Have you ever been in a situation where you had to toss a beloved life plan? How did you handle it? Any advice for two still-newlyweds trying to make sense of all this?
* I don’t want my website to turn into a detailed chronicle of my pregnancy (which would bore everyone except my mom and my mother-in-law) so I’m going to do my best to maintain my focus on life purpose, goals, body image, and personal development. If, however, you’d enjoy staying updated on this whole baby thing, leave a comment or email me and I’ll send you the link to the blog my husband and I started for our family and friends.













I have definitely been there (casts a glance at my wriggling toddler) and it was the happiest moment
and I think the ONLY time Id be happy to toss out/aside an entire plan mission statement….
wait - where on earth have I been? You’re expecting?!?!? That’s such amazing news! Way to break up The Plan!
My brither and sis-in-law are having a baby in a few weeks and the web site they made for the little one is adorable. Make sure you get a BabyTicker http://babystrology.com/tickers/ too cute
You stated it perfectly - life does not always work out as people had planned via a spreadsheet. There are always minor variances which can be accomodated or planned for and I’m sure you and your husband will get back into some simblance of ‘organized chaos’ soon. Just think, children don’t always work on an organized schedule either…think of this as practice!
~K
Just my advice: You can finance the kiddo’s tuition. Cannot finance retirement. Plus? Your kid will surely snag some sort of scholarship. If your 401(k) plan allows loans, I say sock the $$ away there and borrow for semi-charmed baby’s education if needed.

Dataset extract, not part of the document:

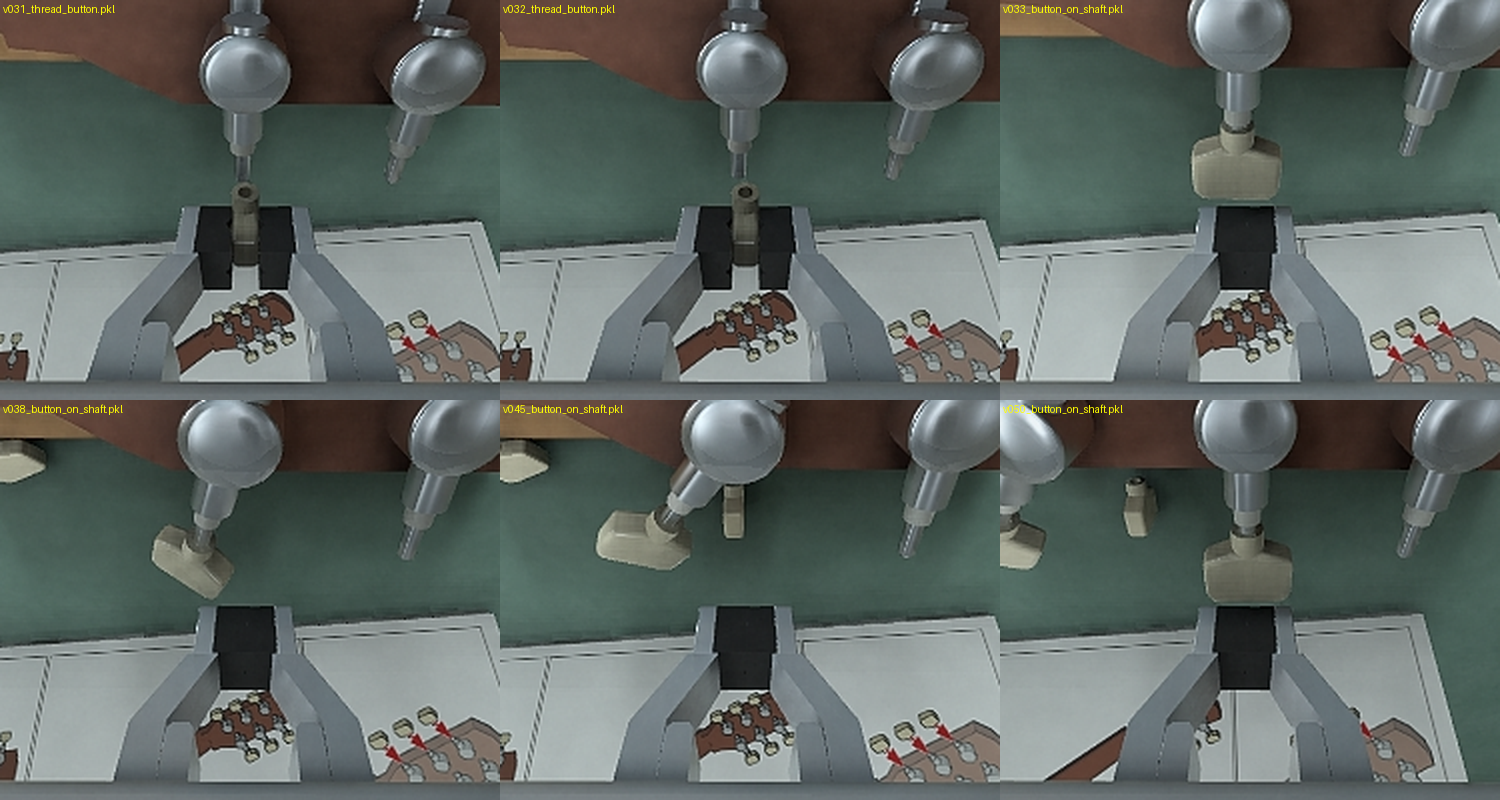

This is a great time to buy a house in a lot of markets. Since you don’t have (?) the full 20% down payment, look at 80-10-10 loans or some variation thereof. No PMI, more interest tax deductions.
I thought interweb wimmins were supposed to stay home with their babies and write books for a living? WAHM or something?
Oh, and baby blog addy, PLEASE.
I think it’s awesome that you and your husband can work so well together to figure things out. I’m sure it comes in handy that BOTH of you guys like to PLAN, rather than having one person get frustrated at the other.
You better send me the link to your new site!
this is so timely for me, i would love if you could expand on how you follow these steps when you get there, aprticularly make new plan. I’m totally over the old plan, so I raced past that step
Plans are plans are plans…
I’m not a fan of strict ones. I think you need to schedule in some type of “wiggle room”, granted your wiggle is a new baby but I digress.
You and your husband I’m sure will figure it out. Save for that retirement, though! That’s something I’m trying to get myself used to do doing myself.
And yes, baby bloggy goodness…send me the link.